日本語版の韓国メディアでもしばしば取り上げられていますので読者の皆さんもご存じかもしれません。
実はこの韓国企業の受注ラッシュは現在も続いており、イギリス『クラークソン・リサーチ』(造船・海運市況の調査会社)によれば、2021年01~04月のLNG運搬船の受注量は、韓国企業がシェア70.5%という絶好調(44隻中31隻受注)なのです。
受注ラッシュも2021年第1四半期の業績は赤字!
さぞかし業績もいいものかと思いきや、韓国造船大手『サムスン重工業』の2021年第1四半期の業績は赤字でした。以下です。
営業利益:-5,068億ウォン(約-492億円)
当期純利益:-5,359億ウォン(約-520億円)
これが造船業の難しいところで、受注したからといってホイホイ造ってすぐにお代がいただけるという商売ではないのです。大きな船を造るので納品まで時間が掛かりますから、納品して代金の回収があるまで資金が続かないといけません。
今回『サムスン重工業』が赤字に陥ったのは、過去の受注がうまくいかなかったとの反映でもありますが、Money1で先にご紹介したことのある、例のドリルシップ※の評価損などを計上したことも原因です。
また、気になるのは、鉄鋼材の価格が急騰し、そのぶん赤字幅が拡大した――としている点です。
受注ラッシュはいいけど赤字にならない?
読者の皆さんもご存じのとおり、現在鉱物資源の価格が急騰しています。もともと韓国は造船業でも薄利で受注することでシェアを伸ばしてきました。そのため、材料の価格が高騰した場合を想定したマージンを取っていないものと思われます。
現在の受注ラッシュでも恐らくマージンなど取ってはいないでしょう。材料の価格が高止まりした場合、受注したのはいいが納品しても結局赤字でした、みたいなことにならないでしょうか。この点は非常に気になります。
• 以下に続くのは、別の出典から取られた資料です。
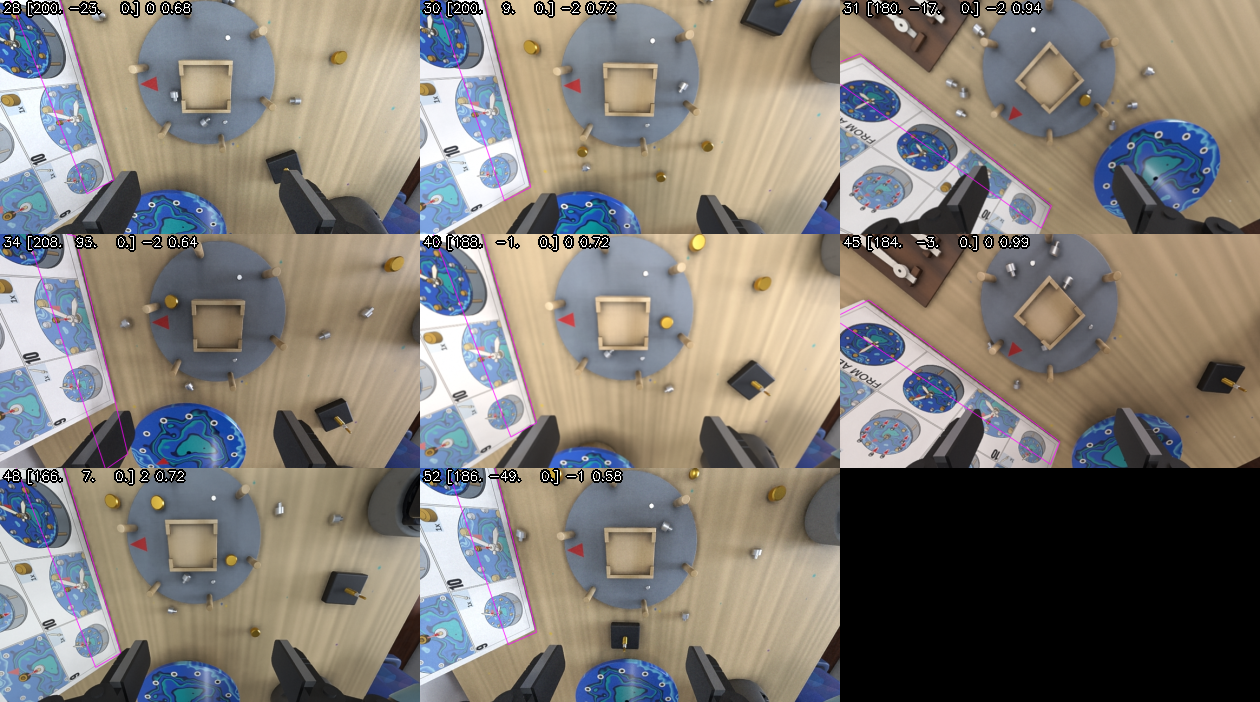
※ドリルシップの在庫があるという呆れる話については以下を参照してください。普通、このような特殊船は受注してからその分だけ建造するので在庫があるのはおかしいのです。
減資と有償増資を推進!
また、『サムスン重工業』は企業としての体力が著しく弱っています。昨年からの四半期毎の営業利益の推移を見ると以下のようになります。
2020年2Q:-7,077億ウォン
2020年3Q:-134億ウォン
2020年4Q:-2,851億ウォン
2021年1Q:-5,068億ウォン
お金が出ていく一方なのが分かります。このため、『サムスン重工業』は無償減資を行い、その上で1兆ウォン(約970億円)規模の有償増資を行う予定なのです。
日本ではあまり報道されませんが、韓国造船大手の『サムスン重工業』は昨年末からの華々しい受注ラッシュの影で会社は弱り続けていたというわけです。
ちなみに、2021年の業績予想も以下のように明るいものではありません。
総売上:6兆9,000億ウォン(約6,693億円)
営業利益:-7,600億ウォン(約-737億円)
赤字の予想です。
(吉田ハンチング@dcp)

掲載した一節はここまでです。